Vaughn hired Alton on the spot.
“How the hell is it not gonna get out, Mel?” Perry said. “A body was found in one of your mausoleums. What are we supposed to do, pretend it didn’t happen?”
“Can’t you play it down?” Mel asked.
“How do I play down a murder?”
“Y’all got to look at it from our point of view,” said Alton. “This here’s sacred ground. Y’all can’t have the folks believin’ it’s anything less. Right, Vaughn?”

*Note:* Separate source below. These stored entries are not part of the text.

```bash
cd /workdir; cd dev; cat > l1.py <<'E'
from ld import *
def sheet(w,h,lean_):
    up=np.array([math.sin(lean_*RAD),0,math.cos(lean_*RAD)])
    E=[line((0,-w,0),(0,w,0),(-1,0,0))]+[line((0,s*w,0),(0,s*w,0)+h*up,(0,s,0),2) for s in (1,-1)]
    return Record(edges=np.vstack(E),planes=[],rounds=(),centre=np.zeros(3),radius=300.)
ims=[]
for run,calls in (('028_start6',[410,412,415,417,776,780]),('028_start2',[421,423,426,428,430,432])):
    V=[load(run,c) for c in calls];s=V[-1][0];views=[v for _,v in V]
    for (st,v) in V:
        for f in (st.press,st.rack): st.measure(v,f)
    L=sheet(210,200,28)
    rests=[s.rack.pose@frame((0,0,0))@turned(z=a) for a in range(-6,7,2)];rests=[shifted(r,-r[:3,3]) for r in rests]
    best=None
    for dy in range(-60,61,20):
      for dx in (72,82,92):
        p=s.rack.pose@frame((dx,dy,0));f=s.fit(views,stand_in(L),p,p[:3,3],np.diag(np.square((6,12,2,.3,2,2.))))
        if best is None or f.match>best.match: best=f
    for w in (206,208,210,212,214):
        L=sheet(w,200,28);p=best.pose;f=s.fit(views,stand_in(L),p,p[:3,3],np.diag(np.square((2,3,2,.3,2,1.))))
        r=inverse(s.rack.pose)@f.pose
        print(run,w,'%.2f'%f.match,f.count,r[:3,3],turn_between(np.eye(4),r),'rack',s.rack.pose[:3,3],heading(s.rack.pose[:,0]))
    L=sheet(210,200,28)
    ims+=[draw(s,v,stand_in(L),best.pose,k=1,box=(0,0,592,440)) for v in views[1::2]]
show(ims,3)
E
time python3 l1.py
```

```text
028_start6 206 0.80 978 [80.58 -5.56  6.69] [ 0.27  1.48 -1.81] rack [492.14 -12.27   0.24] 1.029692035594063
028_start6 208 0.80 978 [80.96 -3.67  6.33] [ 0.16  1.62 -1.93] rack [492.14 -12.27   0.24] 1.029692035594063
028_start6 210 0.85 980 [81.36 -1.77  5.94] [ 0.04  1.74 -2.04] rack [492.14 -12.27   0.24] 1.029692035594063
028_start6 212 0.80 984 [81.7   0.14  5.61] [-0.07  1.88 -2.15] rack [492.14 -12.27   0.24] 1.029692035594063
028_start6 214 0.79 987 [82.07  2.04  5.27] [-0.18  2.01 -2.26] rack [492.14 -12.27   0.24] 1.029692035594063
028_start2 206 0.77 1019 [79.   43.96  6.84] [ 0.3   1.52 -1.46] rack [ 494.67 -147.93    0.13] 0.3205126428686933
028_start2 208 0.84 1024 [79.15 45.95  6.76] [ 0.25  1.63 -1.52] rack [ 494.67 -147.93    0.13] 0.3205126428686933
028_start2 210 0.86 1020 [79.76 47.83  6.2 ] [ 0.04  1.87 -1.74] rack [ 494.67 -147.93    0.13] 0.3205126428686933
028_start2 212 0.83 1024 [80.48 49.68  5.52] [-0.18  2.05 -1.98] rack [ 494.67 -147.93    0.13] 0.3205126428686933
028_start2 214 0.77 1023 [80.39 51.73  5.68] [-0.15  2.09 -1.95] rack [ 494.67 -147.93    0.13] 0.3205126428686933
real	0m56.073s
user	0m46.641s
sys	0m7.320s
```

Vaughn nodded a solemn yes.
“If it’s profits you guys are worried about,” said Perry. “This is the only cemetery within a thirty mile radius. You’re not ever gonna run out of customers.”
“That’s not the point,” Mel stammered. “It’s bad enough that I have grave robbers running loose, but to have a body found in someone else’s grave is such a… violation!”
“Mel’s right,” said Vaughn, his crisp voice belying his age. “People are sensitive about their dead.”
“I know that, Vaughn,” said Perry respectfully. Vaughn and Perry’s father were friends. Around Vaughn, Perry always behaved like an altar boy talking with an Archbishop.
“That’s why this has to be handled with the utmost of discretion,” said Mel.
“Alright,” Perry said. “Fine! But let’s get the body out of here, then we’ll figure out how to break the news.”
“Thank you,” Mel said, then, as if he noticed me for the first time, said, “Hello, Del.”
I nodded to Mel. Alton pointed at me with his right index finger and thumb as if he were shooting a gun, which was his customary greeting. Then, with great pomposity, Perry stated, “I want to get this over with quick.” He rudely turned away from the others and came towards me. “The only thing I hate more than a dead body is being in a graveyard.”